Certains mauvais rêves se répètent inlassablement au cours d’une vie, avec toujours les mêmes détails, et, surtout, la même conclusion. Le cauchemar récurrent du gouvernement ? Les finances publiques. Après une rencontre, jeudi 29 août, avec le ministre délégué aux Comptes publics, Thomas Cazenave, le président de la commission des finances de l’Assemblée nationale, Eric Coquerel, a rapporté que Bercy s’attendait à des recettes fiscales moindres qu'attendu en 2024. "Il y a moins de recettes qu’espéré, que ce soit l’impôt sur les sociétés ou l’impôt sur le revenu. Ça va encore sur la TVA, mais juillet n’a pas été très bon", a déclaré le député LFI après cette rencontre, selon des propos rapportés par l’AFP.
Une nouvelle déconvenue. L’année dernière déjà, le déficit public s’est creusé à 5,5 % du PIB, loin des 4,9 % attendus par l’exécutif dans le projet de loi de finances 2023-2024. La faute à… des rentrées dans les caisses de l’Etat plus faibles que prévu. Si le scénario se répète, les conséquences pourraient être considérables. Comme en avril dernier, lorsque Bruno Le Maire avait signé un décret annulant 10 milliards d’euros de crédits, dont 2 milliards consacrés à l’écologie, le futur gouvernement pourrait être contraint de tailler significativement dans le budget de certains ministères. D’autant que certains d’entre eux, comme celui Travail, ont déjà reçu la consigne de se serrer la ceinture après l’envoi des lettres plafonds - qui fixent un montant maximal de crédits accordés. Étant donné l’actuelle difficulté à trouver la moindre économie, une nouvelle correction paraît inenvisageable.
Les erreurs du passé ne semblent pas avoir servi de leçon. La situation était prévisible, selon le sénateur LR Jean-François Husson. "Le dérapage constaté en 2023 a forcément des répercussions en 2024. Si la base taxable produit moins de recettes et que cela se prolonge, on est alors dans une forme de goulot d’étranglement", déplore le rapporteur général de la commission des Finances du Sénat. Avec une procédure de déficit excessif de la Commission européenne désormais au-dessus de sa tête, la France ne peut se permettre de nouvel écart. Alors comment expliquer ce nouveau risque de dérapage ? "Il y a des changements de comportements plus rapides dans la consommation du grand public et peut-être aussi qu’il y a des dépenses imprévues ou des absences de recettes non anticipées que les modèles de Bercy ont du mal à intégrer", avance comme première justification le sénateur. Mais entre-temps, les équipes du ministère auraient dû corriger le tir.

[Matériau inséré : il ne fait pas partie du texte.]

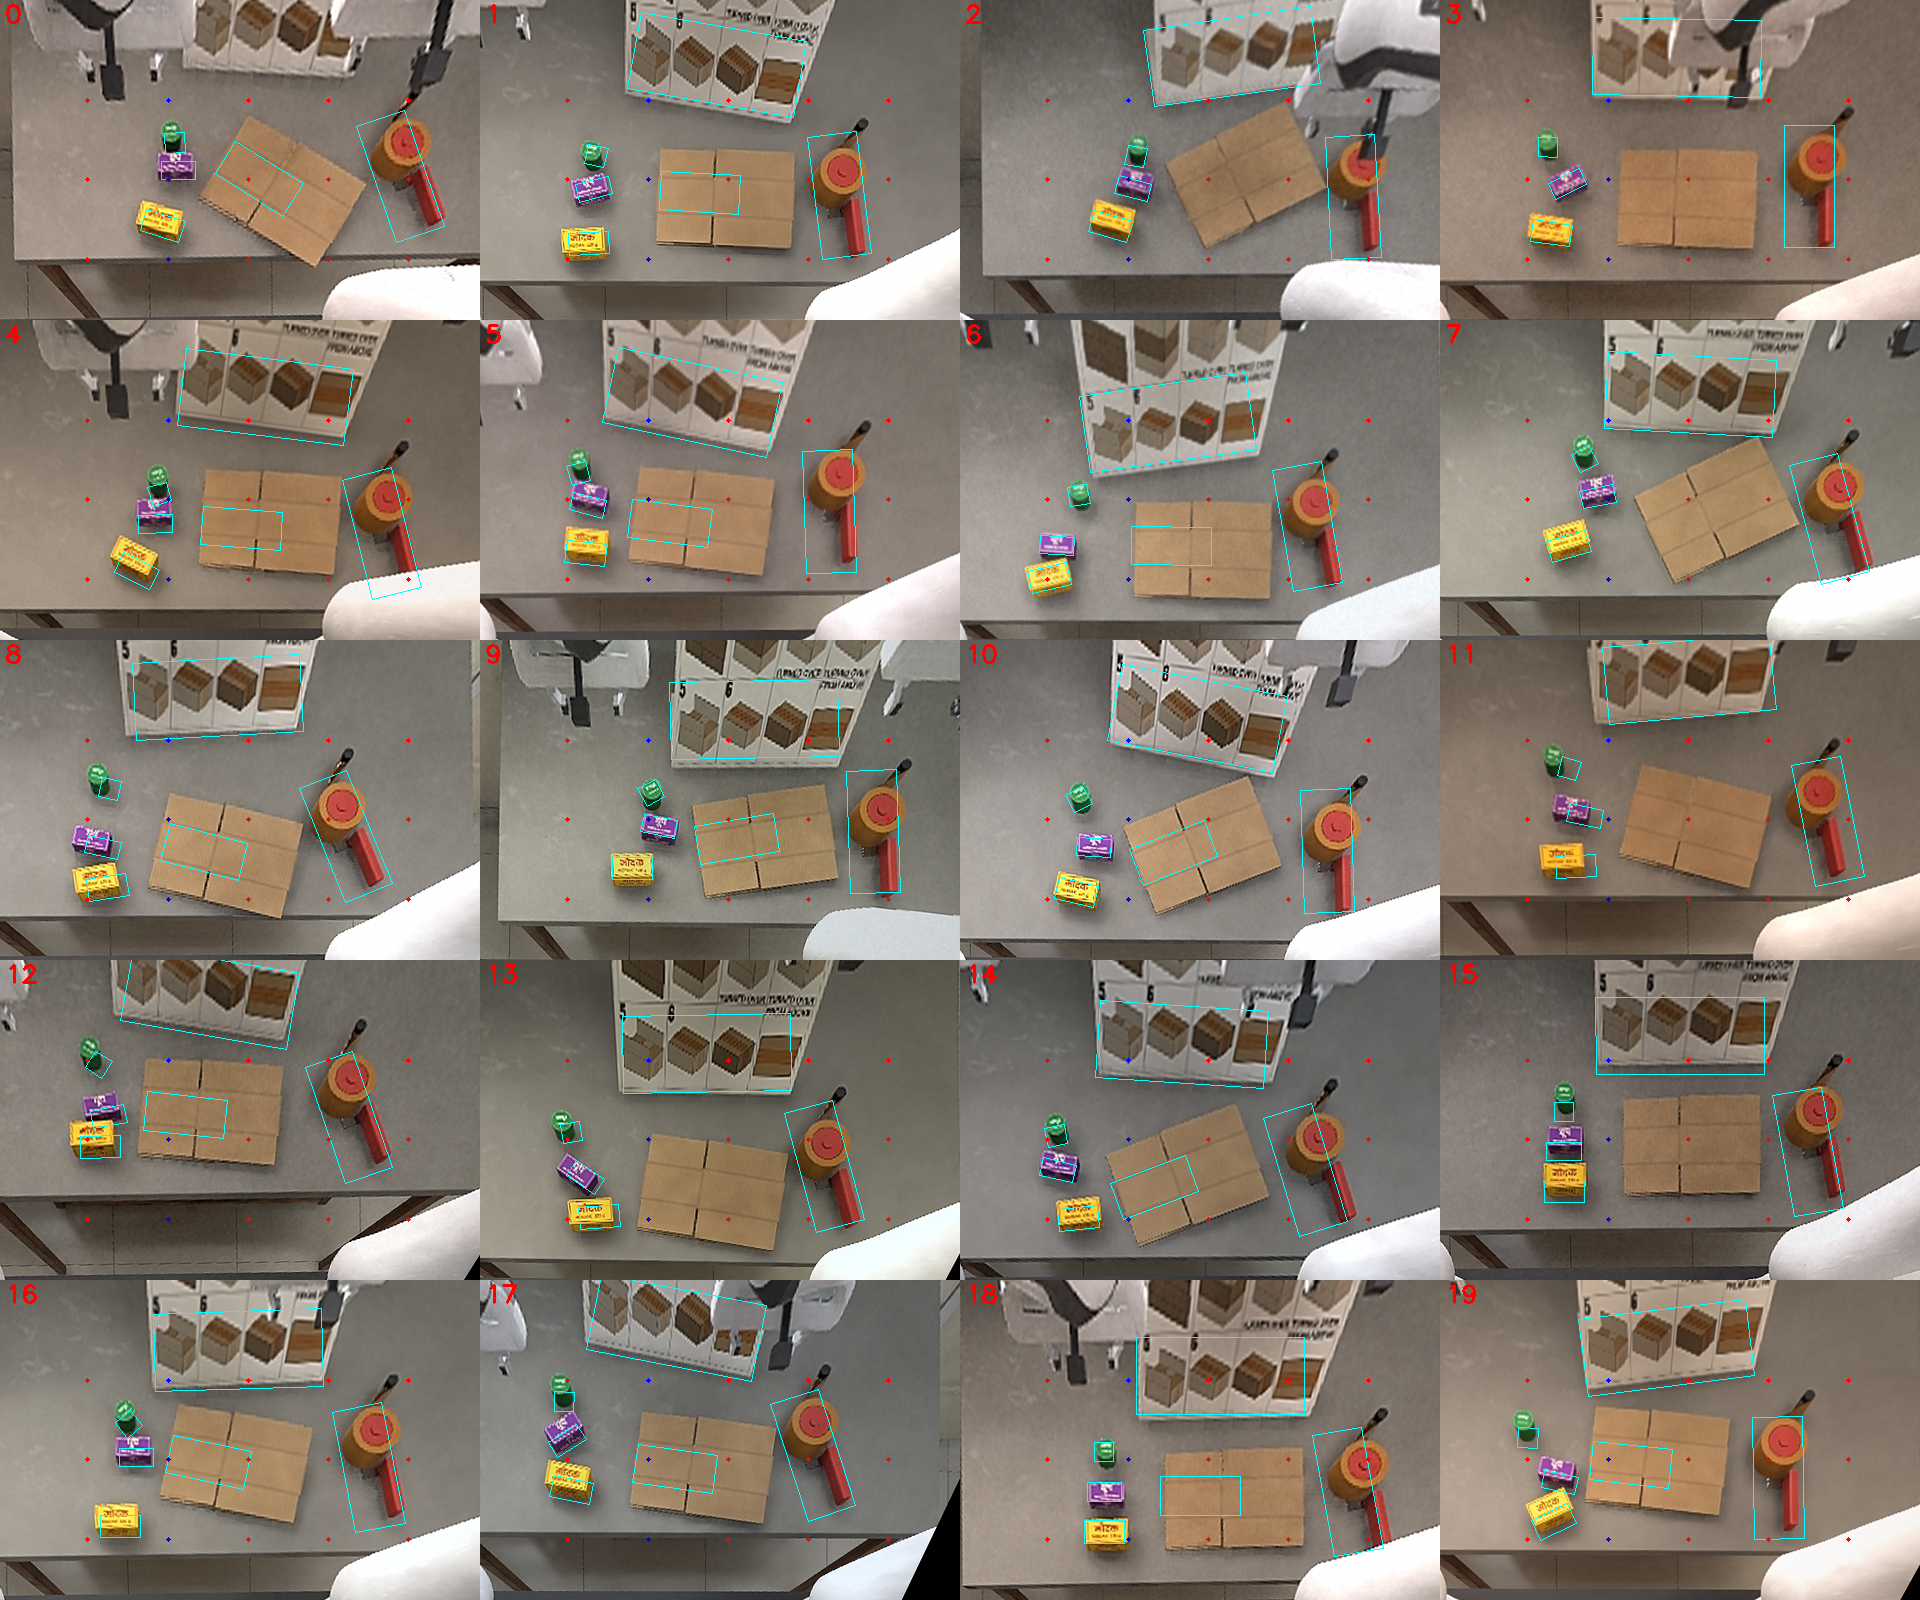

En se trompant de nouveau sur ses prévisions, Bercy entamerait un peu plus la confiance des citoyens envers leurs gouvernants, déjà fragile. "C’est un message anxiogène. Bercy est perçu par les Français comme une citadelle impénétrable, dont les agents finissent toujours par gagner et faire valoir leur point de vue, même quand le politique essaye de modifier les choses", juge Jean-François Husson.
L’élu en appelle à plus de transparence : "Même si les nouvelles sont peu agréables, il vaut mieux les dire et donner toutes les informations". Convié au rendez-vous de jeudi avec Eric Coquerel, aux côtés du nouveau rapporteur général du budget de l’Assemblée nationale, Charles de Courson, il n’a pour l’instant pas donné suite à la demande du ministre. Le sénateur regrette que Bercy n’ait pas encore fourni tous les documents nécessaires pour comprendre et analyser la situation délétère des finances publiques. "Il faut respecter le Parlement, c’est inacceptable", s’emporte-t-il. En mars dernier, Jean-François Husson avait mené une mission de contrôle au ministère de l’Economie, à la suite de l’annonce de la dégradation du déficit. Face au manque de clarté, il prévient : "Si je n’ai pas les éléments, je refais une descente". Bercy est prévenu.